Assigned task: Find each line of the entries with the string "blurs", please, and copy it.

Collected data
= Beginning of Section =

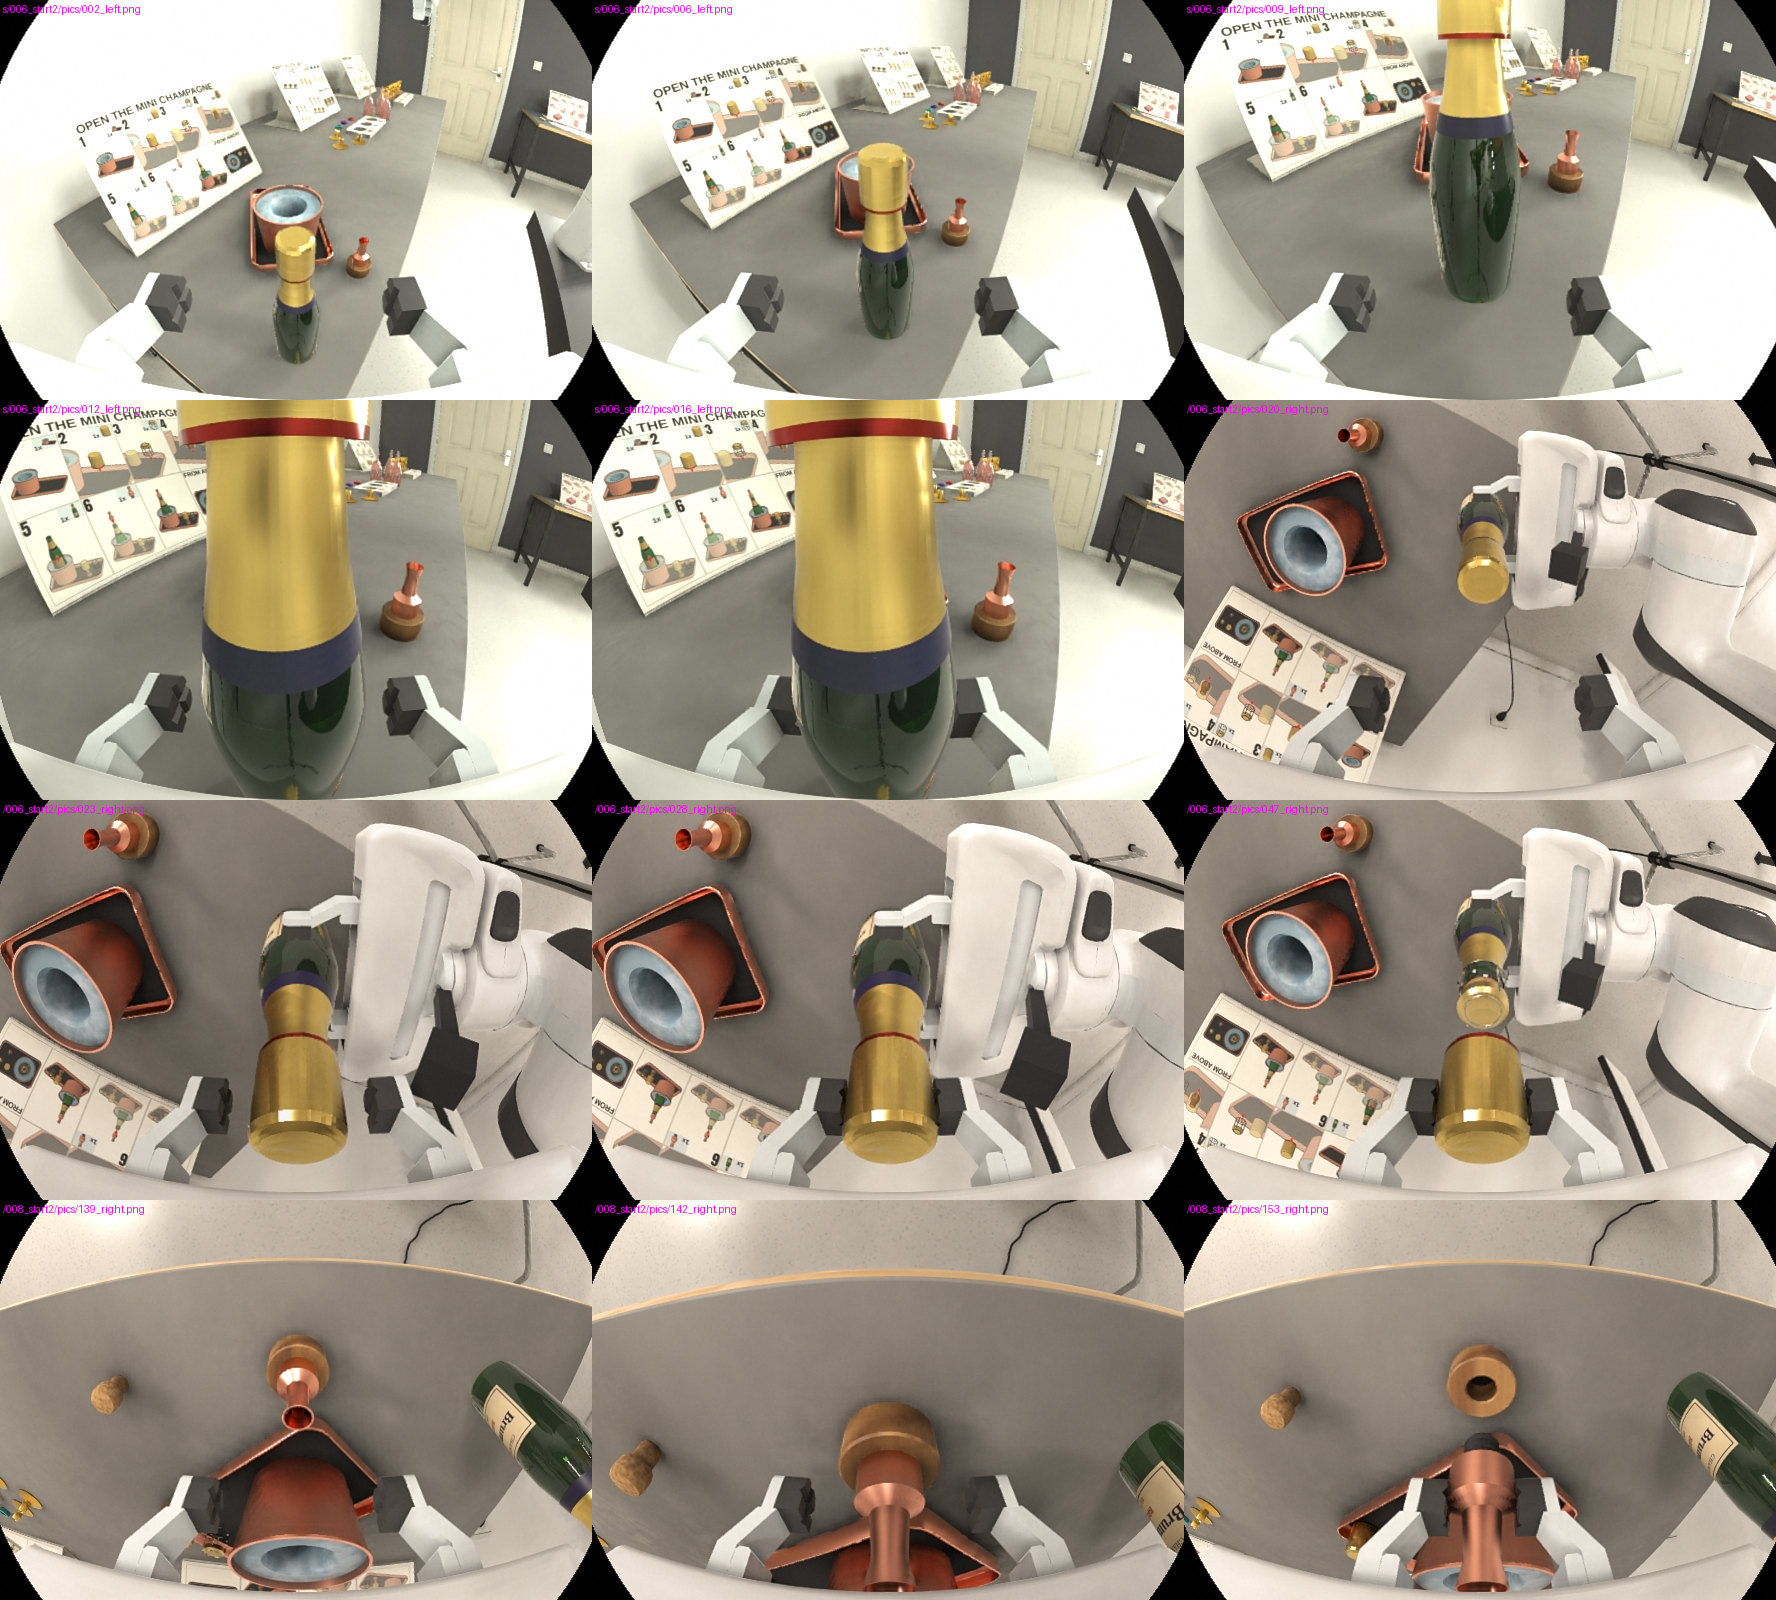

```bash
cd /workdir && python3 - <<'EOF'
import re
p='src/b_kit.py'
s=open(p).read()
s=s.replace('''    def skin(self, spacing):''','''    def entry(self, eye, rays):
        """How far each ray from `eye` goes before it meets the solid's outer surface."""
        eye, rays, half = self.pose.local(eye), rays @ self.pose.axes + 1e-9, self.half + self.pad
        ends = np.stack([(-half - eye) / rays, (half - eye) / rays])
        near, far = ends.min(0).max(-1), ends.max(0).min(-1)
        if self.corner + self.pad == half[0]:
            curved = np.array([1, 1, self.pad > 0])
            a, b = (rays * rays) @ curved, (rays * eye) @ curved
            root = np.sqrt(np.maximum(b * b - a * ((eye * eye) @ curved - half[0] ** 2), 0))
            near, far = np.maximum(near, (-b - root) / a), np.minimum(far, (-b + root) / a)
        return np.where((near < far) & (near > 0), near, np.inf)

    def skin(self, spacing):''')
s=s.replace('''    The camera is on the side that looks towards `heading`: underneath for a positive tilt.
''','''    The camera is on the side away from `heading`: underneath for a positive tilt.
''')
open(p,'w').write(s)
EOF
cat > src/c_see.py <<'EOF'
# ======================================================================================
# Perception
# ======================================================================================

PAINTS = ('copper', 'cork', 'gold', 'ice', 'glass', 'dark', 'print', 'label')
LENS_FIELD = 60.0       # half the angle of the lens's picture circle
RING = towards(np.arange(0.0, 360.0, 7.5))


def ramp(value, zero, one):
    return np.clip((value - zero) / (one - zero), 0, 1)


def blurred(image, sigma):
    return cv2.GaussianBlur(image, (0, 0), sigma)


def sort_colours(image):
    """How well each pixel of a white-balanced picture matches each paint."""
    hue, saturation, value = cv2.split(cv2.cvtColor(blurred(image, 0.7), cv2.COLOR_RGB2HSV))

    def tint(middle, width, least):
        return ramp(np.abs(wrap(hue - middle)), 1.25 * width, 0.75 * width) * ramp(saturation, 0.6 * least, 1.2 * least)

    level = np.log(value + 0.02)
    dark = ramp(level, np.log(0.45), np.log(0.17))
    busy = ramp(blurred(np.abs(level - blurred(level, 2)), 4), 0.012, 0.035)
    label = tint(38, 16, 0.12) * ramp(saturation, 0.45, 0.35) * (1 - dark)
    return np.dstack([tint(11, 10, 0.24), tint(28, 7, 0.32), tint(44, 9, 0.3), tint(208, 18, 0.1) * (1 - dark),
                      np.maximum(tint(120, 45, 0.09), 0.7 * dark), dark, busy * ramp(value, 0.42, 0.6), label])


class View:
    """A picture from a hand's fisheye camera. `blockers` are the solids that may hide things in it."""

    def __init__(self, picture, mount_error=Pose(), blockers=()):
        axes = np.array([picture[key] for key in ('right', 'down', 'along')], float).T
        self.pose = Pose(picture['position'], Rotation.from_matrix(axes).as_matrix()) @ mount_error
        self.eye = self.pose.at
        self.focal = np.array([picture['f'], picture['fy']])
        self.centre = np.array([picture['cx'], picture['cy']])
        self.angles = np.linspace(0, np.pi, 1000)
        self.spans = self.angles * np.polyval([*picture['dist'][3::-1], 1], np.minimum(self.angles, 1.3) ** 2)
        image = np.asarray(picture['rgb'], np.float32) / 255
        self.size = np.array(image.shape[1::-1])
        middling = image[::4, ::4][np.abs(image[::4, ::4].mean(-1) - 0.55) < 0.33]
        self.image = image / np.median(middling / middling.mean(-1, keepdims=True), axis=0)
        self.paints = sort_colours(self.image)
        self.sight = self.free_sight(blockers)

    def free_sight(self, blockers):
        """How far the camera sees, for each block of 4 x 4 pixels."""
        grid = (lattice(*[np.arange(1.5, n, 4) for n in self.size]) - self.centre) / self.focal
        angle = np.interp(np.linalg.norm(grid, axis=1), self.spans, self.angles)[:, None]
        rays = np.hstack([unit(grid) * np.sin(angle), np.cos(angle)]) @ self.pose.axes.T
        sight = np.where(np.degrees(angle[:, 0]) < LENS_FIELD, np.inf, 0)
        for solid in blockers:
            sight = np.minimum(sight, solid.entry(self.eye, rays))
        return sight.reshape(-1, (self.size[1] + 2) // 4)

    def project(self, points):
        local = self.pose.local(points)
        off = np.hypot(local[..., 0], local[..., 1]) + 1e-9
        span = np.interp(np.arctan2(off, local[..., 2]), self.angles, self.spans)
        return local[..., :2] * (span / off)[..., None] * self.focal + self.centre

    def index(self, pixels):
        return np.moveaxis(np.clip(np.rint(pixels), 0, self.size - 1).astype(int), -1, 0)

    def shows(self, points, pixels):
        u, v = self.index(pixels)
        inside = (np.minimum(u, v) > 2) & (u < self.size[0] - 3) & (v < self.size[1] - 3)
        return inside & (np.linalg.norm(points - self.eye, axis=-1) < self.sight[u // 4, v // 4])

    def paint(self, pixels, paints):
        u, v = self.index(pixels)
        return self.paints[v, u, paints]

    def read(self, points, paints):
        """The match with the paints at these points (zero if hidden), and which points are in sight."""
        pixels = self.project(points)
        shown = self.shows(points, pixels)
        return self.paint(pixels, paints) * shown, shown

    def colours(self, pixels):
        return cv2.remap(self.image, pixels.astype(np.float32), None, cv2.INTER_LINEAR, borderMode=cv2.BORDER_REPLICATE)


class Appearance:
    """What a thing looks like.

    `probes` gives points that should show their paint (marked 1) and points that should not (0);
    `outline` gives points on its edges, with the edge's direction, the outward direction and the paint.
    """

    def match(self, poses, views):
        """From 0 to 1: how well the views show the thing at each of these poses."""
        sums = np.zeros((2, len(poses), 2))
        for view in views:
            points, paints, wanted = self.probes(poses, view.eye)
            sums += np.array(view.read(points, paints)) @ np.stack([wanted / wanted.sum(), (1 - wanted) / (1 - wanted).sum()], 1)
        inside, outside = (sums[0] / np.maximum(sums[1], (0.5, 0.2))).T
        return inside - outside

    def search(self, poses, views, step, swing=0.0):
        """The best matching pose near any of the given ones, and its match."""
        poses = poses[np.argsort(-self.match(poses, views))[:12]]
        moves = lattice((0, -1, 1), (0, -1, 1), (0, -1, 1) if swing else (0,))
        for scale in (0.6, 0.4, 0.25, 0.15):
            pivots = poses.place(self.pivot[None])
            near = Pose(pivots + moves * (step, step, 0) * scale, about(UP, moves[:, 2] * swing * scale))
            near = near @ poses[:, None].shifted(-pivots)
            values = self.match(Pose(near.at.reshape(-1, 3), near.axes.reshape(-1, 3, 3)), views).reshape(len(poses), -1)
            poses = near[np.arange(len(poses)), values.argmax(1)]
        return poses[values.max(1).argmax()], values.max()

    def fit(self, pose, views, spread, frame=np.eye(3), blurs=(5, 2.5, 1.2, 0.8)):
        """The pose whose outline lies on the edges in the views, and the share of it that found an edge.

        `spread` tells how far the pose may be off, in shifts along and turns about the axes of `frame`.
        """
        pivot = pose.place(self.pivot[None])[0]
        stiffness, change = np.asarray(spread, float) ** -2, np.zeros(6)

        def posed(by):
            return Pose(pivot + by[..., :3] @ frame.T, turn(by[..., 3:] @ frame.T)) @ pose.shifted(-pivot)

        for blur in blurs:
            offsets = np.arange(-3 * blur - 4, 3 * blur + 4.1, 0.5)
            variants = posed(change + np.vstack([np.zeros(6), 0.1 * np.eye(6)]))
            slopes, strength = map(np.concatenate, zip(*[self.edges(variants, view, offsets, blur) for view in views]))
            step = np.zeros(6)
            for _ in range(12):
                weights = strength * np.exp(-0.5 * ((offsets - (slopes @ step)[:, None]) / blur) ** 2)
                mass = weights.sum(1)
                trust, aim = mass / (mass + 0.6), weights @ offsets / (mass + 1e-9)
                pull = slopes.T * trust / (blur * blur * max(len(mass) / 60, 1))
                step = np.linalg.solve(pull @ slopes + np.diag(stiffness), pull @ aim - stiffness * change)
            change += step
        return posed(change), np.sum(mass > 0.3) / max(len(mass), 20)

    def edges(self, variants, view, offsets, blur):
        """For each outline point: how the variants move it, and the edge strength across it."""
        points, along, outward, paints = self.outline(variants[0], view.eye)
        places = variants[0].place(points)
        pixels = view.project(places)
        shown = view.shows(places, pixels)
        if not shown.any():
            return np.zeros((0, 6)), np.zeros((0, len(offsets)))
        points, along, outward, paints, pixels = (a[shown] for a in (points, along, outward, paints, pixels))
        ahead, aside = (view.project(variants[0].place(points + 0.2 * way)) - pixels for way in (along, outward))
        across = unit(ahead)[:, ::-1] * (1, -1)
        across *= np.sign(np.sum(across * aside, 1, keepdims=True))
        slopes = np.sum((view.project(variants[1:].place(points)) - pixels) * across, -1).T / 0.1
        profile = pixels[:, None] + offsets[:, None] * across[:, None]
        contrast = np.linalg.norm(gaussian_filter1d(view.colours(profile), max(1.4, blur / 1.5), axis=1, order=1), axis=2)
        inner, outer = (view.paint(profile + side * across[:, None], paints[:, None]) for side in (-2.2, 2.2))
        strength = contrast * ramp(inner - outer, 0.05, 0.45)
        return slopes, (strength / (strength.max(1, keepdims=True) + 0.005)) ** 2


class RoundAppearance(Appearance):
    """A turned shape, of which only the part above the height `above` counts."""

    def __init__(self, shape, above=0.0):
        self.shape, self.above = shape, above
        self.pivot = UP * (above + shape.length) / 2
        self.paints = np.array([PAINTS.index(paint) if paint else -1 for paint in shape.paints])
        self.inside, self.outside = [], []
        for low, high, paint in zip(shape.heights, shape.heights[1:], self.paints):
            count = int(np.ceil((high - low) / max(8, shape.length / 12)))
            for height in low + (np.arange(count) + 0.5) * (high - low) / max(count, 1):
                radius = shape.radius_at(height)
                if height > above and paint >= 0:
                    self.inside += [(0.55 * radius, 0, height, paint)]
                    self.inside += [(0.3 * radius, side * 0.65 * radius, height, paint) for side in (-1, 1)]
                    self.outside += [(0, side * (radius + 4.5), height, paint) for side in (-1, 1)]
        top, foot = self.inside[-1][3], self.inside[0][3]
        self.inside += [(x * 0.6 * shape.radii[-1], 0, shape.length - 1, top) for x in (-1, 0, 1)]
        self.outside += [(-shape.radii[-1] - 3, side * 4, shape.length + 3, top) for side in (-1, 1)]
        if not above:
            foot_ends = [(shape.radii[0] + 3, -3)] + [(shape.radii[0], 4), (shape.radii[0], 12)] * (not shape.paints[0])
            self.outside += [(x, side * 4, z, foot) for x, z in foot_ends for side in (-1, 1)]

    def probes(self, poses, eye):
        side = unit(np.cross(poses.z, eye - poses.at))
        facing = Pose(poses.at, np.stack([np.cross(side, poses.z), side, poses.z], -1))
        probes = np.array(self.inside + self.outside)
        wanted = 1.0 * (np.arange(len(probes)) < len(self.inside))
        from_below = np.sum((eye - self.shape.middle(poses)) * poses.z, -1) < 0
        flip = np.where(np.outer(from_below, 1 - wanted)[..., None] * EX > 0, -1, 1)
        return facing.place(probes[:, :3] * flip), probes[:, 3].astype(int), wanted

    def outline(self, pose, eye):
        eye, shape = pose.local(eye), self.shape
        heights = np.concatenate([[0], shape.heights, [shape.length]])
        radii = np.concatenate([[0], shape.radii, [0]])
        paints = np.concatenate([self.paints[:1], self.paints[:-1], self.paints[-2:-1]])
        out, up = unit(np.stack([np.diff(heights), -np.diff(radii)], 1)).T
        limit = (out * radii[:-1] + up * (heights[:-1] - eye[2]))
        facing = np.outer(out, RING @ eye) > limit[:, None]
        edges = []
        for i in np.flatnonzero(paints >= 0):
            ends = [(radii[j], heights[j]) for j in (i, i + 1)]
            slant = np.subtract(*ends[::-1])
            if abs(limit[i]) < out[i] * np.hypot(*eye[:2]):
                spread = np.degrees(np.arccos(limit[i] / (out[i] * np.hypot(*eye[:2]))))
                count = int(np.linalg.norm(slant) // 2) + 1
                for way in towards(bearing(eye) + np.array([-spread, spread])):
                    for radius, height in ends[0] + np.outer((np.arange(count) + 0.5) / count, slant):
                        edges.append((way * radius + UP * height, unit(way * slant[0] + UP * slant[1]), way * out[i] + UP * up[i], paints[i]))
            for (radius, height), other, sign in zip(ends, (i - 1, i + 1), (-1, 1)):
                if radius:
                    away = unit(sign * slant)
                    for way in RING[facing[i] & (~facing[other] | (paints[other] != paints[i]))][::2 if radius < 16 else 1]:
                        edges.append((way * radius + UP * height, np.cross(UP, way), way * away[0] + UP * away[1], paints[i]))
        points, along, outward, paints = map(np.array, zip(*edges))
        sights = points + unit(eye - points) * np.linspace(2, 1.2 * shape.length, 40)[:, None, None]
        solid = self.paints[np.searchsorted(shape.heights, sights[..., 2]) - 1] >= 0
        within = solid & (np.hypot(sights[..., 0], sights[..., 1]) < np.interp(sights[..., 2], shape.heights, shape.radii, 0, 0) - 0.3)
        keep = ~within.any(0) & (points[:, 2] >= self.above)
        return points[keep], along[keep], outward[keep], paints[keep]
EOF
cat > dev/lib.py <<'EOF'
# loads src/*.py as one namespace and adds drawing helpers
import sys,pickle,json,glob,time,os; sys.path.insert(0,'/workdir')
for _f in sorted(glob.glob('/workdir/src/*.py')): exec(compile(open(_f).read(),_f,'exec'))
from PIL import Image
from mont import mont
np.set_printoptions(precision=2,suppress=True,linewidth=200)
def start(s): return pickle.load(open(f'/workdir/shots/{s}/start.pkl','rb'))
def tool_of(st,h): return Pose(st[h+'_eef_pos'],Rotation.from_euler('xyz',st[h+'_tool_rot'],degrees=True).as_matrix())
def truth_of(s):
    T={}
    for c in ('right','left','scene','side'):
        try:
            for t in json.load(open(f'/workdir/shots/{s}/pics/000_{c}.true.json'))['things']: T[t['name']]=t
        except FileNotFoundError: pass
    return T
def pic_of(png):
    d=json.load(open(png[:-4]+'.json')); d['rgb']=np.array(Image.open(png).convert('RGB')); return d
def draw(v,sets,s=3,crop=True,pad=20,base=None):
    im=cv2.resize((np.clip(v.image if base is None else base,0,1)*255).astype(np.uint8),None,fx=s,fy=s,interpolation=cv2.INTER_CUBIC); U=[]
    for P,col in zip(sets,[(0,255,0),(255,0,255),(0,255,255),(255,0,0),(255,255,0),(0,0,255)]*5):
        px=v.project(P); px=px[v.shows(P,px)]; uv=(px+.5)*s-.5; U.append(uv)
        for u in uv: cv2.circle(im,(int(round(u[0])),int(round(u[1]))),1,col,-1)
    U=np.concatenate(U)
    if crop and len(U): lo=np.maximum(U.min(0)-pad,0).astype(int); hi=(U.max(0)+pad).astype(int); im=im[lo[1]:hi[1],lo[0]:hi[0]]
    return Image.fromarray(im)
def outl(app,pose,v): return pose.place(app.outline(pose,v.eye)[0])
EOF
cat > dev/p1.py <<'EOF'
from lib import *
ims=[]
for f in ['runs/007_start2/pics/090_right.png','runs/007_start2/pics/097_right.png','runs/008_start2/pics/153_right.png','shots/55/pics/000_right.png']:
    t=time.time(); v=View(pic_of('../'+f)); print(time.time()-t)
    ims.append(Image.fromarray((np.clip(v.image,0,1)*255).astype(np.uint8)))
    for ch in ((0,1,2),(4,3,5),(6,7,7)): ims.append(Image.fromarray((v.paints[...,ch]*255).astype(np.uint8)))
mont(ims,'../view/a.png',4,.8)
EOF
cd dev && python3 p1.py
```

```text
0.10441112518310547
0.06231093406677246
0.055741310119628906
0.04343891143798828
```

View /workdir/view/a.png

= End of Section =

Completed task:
    def fit(self, pose, views, spread, frame=np.eye(3), blurs=(5, 2.5, 1.2, 0.8)):
        for blur in blurs:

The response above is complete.